Direct-Acting Antiviral Therapy for Treatment of Acute and Recent Hepatitis C Virus Infection: A Narrative Review
- PMID: 37579203
- DOI: 10.1093/cid/ciad344
Direct-Acting Antiviral Therapy for Treatment of Acute and Recent Hepatitis C Virus Infection: A Narrative Review
Abstract
Following the discovery of hepatitis C virus (HCV) in 1989, 3 decades of basic, translational, and clinical research culminated in the development of direct-acting antiviral (DAA) therapy-curative oral treatment for HCV infection. The availability of DAA therapy revolutionized HCV clinical management, including acute (duration of infection <6 mo) and recent (duration of infection <12 mo) infection. Several DAA regimens, including the contemporary pan-genotypic combinations of sofosbuvir-velpatasvir and glecaprevir-pibrentasvir, have been shown to be safe and effective among people with acute and recent HCV infection, highlighting their potential in an HCV controlled human infection model. This article describes the natural history and management of acute and recent HCV infection in the era of DAA therapy and outlines a strategy for use of DAA therapies in the setting of an HCV controlled human infection model.
Keywords: DAA; HCV; HIV; men-who-have-sex-with-men; people who inject drugs.
© The Author(s) 2023. Published by Oxford University Press on behalf of Infectious Diseases Society of America. All rights reserved. For permissions, please e-mail: journals.permissions@oup.com.
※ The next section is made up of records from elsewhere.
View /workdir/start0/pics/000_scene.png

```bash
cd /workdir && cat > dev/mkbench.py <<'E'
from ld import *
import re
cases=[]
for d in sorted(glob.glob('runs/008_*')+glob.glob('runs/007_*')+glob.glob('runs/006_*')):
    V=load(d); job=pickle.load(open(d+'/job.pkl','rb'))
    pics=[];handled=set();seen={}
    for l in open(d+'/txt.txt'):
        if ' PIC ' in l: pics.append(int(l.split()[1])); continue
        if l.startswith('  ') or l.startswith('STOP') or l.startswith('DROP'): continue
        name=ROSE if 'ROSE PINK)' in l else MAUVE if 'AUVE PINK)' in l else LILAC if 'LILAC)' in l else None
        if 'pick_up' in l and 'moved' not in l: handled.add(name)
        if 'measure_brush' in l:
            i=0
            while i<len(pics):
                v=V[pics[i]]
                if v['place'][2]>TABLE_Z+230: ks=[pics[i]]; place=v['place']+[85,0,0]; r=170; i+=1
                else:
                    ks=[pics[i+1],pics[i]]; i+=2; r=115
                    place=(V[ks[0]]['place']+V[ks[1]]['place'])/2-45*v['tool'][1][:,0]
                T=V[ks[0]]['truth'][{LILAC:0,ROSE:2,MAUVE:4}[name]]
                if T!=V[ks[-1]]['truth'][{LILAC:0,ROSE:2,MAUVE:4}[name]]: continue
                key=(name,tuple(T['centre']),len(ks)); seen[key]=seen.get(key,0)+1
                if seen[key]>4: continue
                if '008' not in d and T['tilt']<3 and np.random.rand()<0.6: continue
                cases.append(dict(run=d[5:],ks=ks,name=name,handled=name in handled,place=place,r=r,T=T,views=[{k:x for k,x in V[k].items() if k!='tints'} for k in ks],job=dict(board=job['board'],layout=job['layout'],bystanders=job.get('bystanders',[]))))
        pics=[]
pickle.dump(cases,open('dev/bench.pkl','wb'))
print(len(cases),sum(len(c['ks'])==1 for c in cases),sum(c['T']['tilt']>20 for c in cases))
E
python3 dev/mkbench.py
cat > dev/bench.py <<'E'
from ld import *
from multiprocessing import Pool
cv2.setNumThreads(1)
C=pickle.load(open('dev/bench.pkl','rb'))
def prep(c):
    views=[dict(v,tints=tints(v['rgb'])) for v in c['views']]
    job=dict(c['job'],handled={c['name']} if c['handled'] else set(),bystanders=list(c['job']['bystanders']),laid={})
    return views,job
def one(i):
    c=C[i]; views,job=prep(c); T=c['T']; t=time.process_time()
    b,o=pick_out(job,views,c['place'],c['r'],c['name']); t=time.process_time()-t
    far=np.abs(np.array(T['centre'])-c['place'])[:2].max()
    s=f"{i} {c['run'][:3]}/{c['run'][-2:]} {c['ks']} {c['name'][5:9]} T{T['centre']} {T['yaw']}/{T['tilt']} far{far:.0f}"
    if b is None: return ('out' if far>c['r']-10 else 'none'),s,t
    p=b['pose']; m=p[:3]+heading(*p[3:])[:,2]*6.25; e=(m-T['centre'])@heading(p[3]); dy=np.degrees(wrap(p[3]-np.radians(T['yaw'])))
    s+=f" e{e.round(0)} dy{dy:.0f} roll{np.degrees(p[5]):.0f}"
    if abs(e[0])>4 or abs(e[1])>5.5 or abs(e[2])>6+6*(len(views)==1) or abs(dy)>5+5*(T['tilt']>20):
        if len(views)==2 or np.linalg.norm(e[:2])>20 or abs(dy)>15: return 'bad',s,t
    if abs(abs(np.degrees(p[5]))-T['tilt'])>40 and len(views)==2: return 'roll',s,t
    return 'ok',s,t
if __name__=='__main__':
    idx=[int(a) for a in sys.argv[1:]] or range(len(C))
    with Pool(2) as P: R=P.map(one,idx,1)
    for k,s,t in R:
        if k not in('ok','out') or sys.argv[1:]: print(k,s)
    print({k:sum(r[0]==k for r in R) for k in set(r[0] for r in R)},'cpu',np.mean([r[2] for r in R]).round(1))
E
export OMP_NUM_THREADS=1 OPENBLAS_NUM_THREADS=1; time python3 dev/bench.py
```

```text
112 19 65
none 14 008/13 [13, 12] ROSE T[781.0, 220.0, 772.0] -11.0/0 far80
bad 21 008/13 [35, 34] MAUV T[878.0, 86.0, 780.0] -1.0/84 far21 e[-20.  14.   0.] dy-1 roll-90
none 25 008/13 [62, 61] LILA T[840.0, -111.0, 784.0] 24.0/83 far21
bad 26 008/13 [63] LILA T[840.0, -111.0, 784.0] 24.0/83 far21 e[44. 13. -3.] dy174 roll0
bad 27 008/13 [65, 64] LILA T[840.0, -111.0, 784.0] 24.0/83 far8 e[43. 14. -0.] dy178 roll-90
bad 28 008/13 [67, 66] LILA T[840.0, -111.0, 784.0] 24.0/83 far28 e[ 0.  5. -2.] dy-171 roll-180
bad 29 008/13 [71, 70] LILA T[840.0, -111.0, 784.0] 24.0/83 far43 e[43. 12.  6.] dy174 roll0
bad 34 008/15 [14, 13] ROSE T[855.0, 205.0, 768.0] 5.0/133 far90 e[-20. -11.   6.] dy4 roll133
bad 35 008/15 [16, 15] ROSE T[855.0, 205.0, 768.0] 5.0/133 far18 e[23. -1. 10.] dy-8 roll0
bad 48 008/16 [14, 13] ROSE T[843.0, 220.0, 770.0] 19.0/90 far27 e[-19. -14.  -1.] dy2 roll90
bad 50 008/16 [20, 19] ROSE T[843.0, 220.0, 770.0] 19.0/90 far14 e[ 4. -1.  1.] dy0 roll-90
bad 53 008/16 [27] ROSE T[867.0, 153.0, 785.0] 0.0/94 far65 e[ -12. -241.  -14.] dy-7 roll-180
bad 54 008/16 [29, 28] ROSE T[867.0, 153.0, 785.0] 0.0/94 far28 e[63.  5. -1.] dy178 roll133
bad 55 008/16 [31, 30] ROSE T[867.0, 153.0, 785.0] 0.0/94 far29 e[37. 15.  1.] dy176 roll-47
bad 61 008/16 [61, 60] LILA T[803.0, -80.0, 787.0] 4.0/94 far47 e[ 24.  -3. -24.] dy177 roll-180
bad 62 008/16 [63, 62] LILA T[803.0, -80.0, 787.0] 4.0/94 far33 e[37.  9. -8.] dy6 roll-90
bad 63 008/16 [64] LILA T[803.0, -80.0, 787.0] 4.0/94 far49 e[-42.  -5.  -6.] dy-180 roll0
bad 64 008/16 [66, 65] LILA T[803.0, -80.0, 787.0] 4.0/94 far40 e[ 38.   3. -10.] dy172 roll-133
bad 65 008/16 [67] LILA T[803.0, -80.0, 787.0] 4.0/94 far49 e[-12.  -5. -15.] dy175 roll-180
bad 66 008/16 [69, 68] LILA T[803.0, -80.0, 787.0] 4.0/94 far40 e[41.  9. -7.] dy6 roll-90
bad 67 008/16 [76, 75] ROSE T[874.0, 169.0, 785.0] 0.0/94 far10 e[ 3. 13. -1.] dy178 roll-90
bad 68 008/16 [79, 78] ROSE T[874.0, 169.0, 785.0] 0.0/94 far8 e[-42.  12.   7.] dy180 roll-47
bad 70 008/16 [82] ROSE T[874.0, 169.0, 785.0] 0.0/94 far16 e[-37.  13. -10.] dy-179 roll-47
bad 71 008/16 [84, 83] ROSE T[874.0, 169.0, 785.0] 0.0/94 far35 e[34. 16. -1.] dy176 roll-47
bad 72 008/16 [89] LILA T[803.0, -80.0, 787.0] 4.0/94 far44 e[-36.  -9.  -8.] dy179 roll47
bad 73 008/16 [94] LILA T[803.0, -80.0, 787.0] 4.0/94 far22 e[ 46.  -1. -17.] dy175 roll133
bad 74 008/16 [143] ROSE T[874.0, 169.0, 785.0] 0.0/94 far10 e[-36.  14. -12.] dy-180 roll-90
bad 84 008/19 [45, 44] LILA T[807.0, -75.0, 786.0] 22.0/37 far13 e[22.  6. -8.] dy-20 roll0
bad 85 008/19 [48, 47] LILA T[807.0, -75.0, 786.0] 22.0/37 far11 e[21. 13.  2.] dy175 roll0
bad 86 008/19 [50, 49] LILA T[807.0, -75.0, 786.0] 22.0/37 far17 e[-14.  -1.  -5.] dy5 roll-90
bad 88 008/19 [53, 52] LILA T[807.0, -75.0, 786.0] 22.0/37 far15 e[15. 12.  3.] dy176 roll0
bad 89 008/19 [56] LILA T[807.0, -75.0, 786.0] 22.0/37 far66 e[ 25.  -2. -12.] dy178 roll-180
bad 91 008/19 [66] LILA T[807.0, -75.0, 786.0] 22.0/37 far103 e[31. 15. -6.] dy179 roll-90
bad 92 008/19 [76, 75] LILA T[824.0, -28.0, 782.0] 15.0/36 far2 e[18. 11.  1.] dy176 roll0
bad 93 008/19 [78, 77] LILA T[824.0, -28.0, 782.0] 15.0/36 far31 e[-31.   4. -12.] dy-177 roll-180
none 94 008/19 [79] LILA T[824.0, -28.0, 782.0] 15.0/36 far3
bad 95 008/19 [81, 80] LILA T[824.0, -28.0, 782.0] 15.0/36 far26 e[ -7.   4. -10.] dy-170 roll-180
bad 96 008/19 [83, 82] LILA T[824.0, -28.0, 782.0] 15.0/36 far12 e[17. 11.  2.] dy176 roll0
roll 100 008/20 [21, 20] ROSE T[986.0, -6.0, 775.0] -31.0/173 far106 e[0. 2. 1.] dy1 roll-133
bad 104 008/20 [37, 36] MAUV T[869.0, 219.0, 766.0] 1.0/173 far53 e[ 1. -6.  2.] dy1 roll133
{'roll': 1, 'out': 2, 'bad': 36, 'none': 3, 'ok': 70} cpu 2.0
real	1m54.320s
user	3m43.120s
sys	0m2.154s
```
Conflict of interest statement
Potential conflicts of interest. M. M. and G. V. M. are supported by the Australian National Health and Medical Research Council (NHMRC). M. M. reports salary support from the Australian NHMRC Early Career Fellowship. S. N. reports research funding from Gilead and AbbVie; consulting fees from Pardse Biosciences and Silverback; participation in a Data and Safety Monitoring Board (DSMB) with Vir Biotechnology; and stocks with Vir Biotechnology. J. K. R. reports consulting fees from Boehringer and speaker payments from Gilead, Janssen, Merck, and ViiV; DSMB participation with Abivax and Galapagos; and participation on the European AIDS Clinical Society (EACS) Governing Board. G. V. M. reports research funding, advisory board payments, and speaker payments from Gilead, Janssen, AstraZeneca, AbbVie, and ViiV, and research funding and speaker payments from Janssen. All authors have submitted the ICMJE Form for Disclosure of Potential Conflicts of Interest. Conflicts that the editors consider relevant to the content of the manuscript have been disclosed.